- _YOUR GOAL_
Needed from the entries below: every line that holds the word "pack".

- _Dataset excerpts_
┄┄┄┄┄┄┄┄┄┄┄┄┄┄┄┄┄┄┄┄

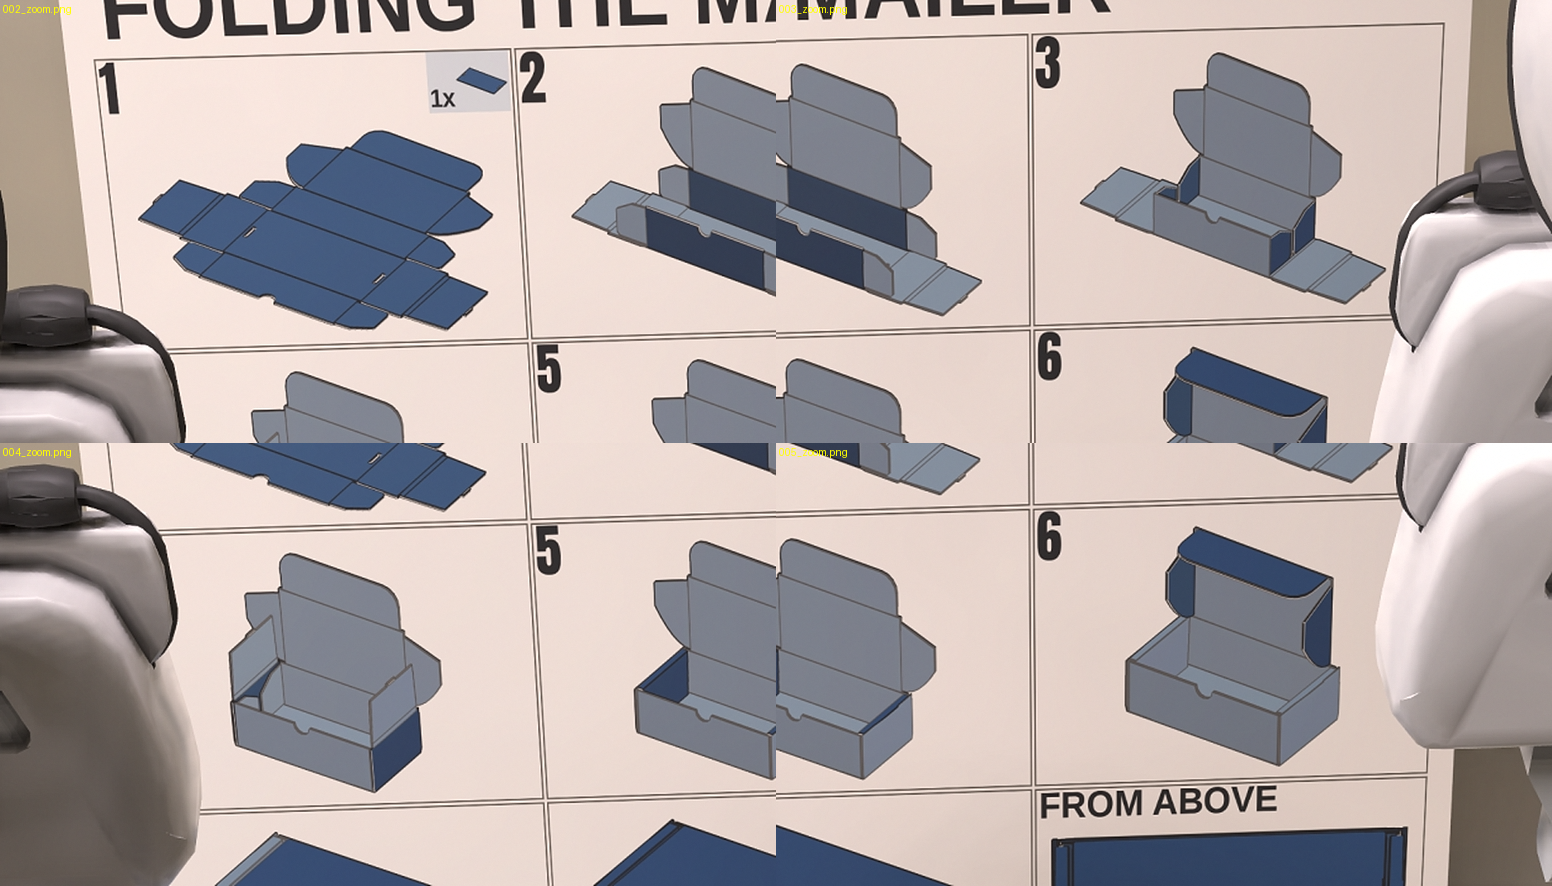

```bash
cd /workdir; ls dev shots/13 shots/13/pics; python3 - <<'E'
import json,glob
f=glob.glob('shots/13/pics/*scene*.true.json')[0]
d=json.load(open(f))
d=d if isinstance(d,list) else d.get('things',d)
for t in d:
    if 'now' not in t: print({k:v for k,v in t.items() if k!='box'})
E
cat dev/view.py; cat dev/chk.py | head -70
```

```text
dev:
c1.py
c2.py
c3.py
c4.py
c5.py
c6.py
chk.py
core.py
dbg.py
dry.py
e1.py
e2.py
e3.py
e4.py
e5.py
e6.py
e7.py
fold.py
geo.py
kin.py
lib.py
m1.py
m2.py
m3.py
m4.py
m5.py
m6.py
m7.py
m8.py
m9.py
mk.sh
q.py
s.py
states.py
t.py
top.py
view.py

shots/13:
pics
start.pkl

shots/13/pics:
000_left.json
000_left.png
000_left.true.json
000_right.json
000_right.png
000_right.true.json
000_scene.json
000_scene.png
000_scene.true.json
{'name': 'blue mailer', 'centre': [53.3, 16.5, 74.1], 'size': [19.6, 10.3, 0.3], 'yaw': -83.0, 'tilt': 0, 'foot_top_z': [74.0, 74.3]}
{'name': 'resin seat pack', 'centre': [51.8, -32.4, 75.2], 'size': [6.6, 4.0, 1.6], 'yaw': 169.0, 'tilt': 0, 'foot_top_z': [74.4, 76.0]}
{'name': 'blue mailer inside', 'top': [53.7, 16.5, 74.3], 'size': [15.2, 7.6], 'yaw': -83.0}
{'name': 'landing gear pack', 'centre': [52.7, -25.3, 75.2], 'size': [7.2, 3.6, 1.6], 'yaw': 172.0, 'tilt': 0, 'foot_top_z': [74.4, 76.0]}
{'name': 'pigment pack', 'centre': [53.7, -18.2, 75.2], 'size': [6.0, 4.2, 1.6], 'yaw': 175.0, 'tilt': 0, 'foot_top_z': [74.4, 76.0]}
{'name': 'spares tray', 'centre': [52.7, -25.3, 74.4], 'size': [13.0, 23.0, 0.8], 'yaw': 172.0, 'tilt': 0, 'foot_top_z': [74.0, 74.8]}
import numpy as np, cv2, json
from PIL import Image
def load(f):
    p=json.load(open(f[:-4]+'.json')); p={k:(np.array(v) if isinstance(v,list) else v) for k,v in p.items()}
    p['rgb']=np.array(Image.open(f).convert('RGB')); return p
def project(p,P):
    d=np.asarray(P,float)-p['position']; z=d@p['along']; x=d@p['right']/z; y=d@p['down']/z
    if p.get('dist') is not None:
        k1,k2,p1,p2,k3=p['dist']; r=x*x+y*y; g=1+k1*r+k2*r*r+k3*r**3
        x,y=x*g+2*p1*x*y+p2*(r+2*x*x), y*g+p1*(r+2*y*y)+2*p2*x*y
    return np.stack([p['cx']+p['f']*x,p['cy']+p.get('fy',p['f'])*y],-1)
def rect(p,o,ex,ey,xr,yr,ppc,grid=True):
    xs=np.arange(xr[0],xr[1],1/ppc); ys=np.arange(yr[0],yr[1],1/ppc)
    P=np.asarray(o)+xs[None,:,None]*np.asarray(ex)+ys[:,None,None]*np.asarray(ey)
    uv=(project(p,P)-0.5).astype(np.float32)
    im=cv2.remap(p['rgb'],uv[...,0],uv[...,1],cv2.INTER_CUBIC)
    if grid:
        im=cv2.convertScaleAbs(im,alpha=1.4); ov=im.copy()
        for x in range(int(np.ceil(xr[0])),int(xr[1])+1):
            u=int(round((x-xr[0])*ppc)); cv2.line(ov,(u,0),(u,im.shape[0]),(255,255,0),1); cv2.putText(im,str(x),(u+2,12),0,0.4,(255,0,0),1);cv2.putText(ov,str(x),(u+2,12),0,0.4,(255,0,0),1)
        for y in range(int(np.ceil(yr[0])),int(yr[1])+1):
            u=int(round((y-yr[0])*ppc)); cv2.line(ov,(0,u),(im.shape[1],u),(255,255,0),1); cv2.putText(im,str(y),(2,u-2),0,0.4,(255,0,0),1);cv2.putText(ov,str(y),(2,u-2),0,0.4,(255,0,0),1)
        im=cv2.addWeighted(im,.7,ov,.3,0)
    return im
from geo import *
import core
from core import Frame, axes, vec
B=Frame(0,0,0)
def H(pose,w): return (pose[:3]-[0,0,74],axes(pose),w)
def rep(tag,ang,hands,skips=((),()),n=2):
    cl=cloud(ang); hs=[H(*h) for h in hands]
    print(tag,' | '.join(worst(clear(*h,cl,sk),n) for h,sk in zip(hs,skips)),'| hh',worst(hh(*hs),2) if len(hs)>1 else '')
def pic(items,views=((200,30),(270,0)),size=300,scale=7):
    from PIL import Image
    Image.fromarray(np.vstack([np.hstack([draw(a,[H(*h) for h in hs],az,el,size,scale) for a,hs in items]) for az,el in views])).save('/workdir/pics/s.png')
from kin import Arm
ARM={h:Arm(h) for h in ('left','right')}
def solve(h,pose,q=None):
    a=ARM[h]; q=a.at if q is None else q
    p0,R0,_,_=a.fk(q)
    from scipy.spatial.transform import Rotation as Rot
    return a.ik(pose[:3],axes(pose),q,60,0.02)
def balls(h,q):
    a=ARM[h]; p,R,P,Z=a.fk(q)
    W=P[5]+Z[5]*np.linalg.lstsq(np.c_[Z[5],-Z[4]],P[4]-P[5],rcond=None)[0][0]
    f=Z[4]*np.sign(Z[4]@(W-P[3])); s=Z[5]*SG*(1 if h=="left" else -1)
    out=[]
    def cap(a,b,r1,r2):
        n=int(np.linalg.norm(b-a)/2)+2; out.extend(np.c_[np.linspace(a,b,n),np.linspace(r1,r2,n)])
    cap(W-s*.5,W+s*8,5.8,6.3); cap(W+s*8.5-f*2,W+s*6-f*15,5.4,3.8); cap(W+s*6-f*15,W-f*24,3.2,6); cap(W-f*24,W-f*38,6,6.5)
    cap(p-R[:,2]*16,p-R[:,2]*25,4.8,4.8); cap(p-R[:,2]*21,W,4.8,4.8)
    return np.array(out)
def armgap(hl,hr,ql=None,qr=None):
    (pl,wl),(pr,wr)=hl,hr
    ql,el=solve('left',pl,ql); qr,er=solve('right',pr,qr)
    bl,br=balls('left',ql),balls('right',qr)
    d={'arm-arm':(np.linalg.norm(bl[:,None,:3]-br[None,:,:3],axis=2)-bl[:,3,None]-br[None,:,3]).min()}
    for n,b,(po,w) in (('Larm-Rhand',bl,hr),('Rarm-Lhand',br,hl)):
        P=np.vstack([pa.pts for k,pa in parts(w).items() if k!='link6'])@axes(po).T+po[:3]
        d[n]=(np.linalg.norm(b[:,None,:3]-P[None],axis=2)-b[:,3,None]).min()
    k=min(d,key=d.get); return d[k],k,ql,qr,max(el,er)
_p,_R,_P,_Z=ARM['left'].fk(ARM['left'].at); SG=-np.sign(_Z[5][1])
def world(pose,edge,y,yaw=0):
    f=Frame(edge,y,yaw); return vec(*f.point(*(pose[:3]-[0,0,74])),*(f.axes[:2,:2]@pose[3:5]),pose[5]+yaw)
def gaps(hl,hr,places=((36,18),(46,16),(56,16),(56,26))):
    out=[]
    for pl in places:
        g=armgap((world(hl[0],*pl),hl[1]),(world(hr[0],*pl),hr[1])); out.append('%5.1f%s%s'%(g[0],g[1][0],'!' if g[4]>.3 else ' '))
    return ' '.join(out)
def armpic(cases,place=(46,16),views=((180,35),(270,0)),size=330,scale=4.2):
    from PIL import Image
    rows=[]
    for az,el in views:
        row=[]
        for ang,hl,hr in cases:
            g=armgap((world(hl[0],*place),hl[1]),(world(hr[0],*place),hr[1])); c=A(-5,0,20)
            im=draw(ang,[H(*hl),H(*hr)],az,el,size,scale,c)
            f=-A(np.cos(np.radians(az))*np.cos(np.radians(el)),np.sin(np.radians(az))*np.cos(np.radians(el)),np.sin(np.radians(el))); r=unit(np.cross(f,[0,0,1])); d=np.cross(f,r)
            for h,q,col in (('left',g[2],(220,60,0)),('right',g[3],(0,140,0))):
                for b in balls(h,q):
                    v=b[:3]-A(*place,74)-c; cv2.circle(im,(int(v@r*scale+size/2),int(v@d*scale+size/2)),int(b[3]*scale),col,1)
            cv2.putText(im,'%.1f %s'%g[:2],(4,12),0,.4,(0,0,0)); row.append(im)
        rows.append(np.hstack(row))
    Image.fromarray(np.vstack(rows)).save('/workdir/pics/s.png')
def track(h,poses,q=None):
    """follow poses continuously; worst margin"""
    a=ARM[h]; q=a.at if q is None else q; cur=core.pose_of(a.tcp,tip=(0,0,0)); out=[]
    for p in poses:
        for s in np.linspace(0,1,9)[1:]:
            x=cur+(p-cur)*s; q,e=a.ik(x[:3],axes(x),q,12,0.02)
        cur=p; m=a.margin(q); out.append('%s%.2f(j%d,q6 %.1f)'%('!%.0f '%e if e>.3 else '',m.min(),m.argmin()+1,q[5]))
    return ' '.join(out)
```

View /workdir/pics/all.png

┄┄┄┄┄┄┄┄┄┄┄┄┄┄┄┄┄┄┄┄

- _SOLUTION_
{'name': 'resin seat pack', 'centre': [51.8, -32.4, 75.2], 'size': [6.6, 4.0, 1.6], 'yaw': 169.0, 'tilt': 0, 'foot_top_z': [74.4, 76.0]}
{'name': 'landing gear pack', 'centre': [52.7, -25.3, 75.2], 'size': [7.2, 3.6, 1.6], 'yaw': 172.0, 'tilt': 0, 'foot_top_z': [74.4, 76.0]}
{'name': 'pigment pack', 'centre': [53.7, -18.2, 75.2], 'size': [6.0, 4.2, 1.6], 'yaw': 175.0, 'tilt': 0, 'foot_top_z': [74.4, 76.0]}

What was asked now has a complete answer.